How do I define the proper subset $\bigcup\limits_{i=1}^\infty[n^2,n^2+1]$ of a set $\bigcup\limits_{i=1}^\infty[n,n+1]$

Question

I have to determine if the set $T=\bigcup\limits_{i=1}^\infty[n^2,n^2+1]$ is bounded and find the supremum and infimum if they exist. Clearly, $T=\{[1,2], [4,5], [9,10]...\}$ it is clearly bounded below by 1 and has no upper bound. I want to prove this by showing that this is a proper subset of $A=\bigcup\limits_{i=1}^\infty[n,n+1]$ as this is clearly an easier set to work with. How do I prove that $A$ is a proper subset of $T$?

Answer 1

I am assuming you have meant $T= \bigcup_{n=1}^\infty[n^2,n^2+1]$, and you want to show that $A$ is a proper subset of $T$, not $B$ since there is not $B$ in your question. There is a confusion here, $T$ is not a family of intervals, it is a union of intervals.
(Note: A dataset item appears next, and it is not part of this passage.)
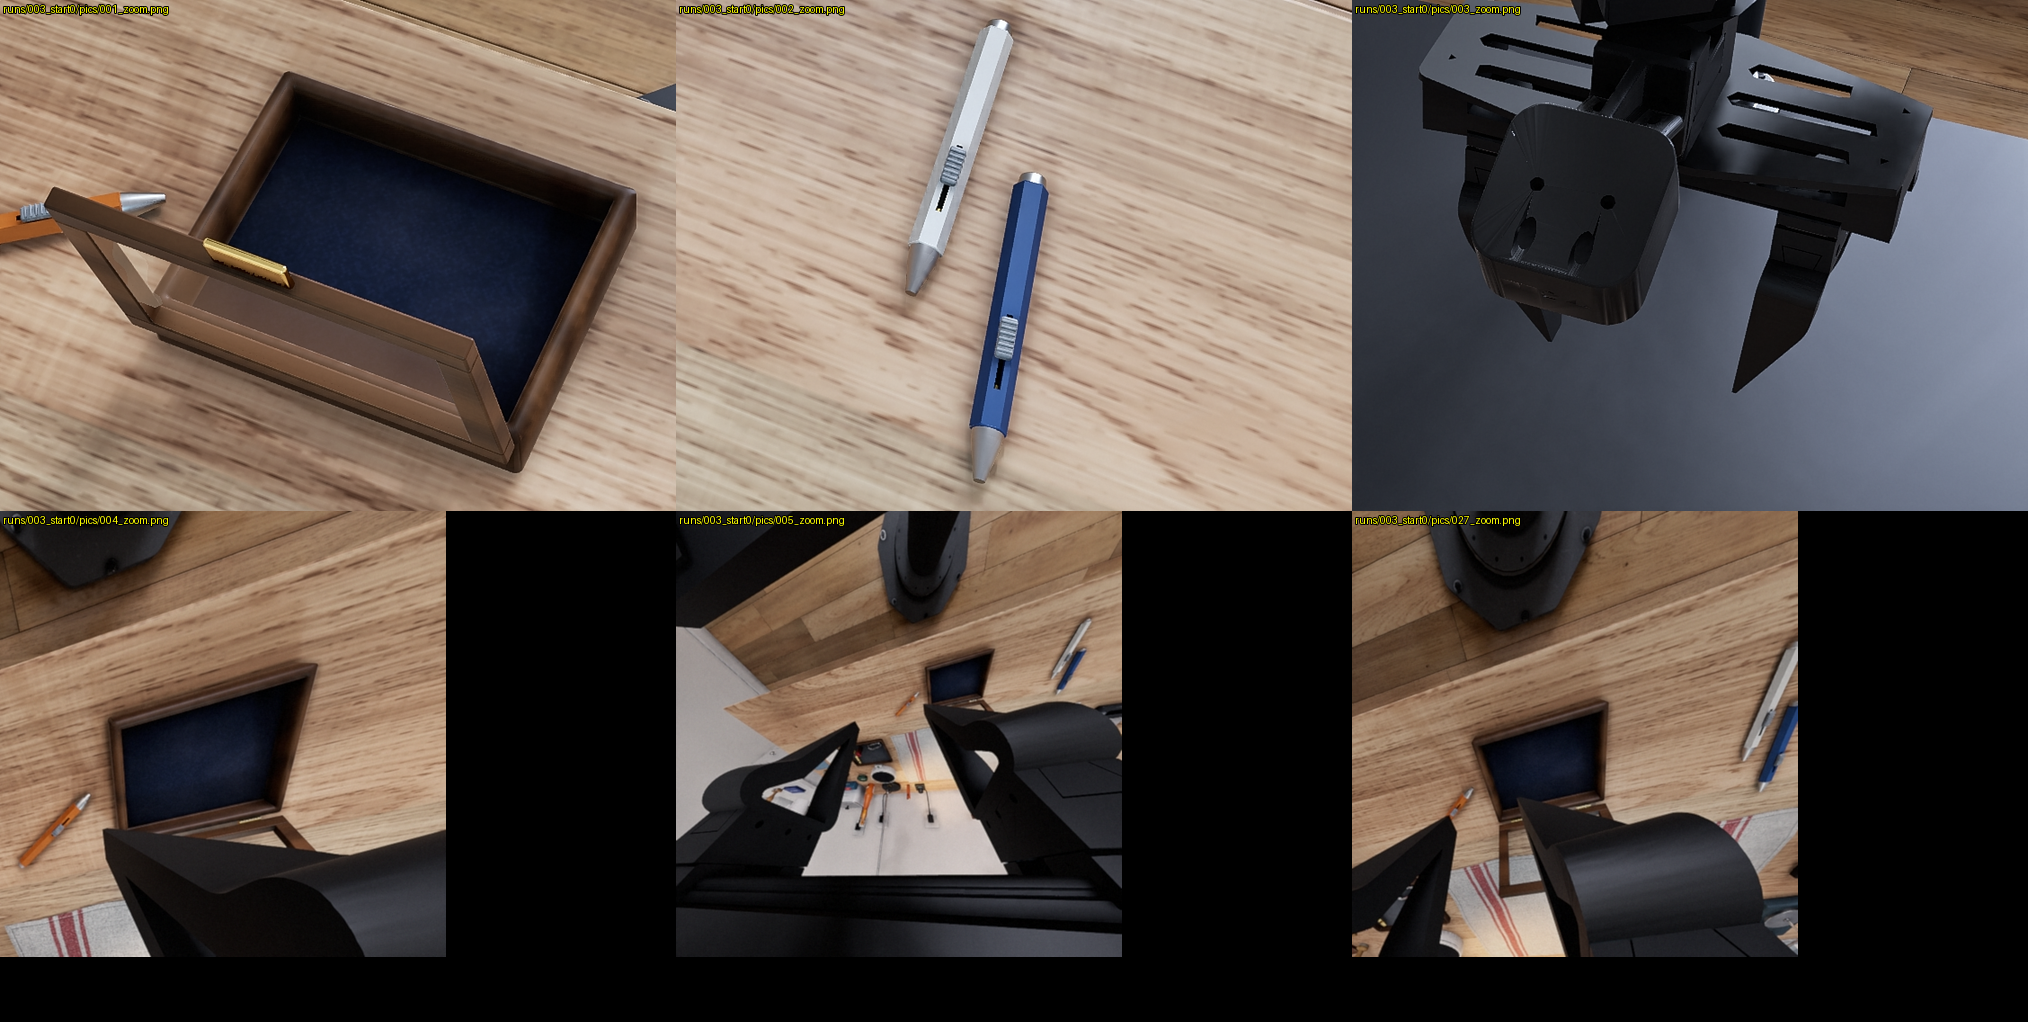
To show the inclusion,

Let $x \in T$, then there is $j\in \mathbb N$ such that $x\in [j^2,j^2 +1]$, since $j^2 = k \in \mathbb N$, then $x \in [k,k+1] \subset A$, thus $T \subset A$.

Now, take $3 \in A$, it is clear that $3 \in [2,3] \cap [3,4] \subset A$. But there is no interval in $T$ that contains $3$. Then $T$ is a proper subset of $A$.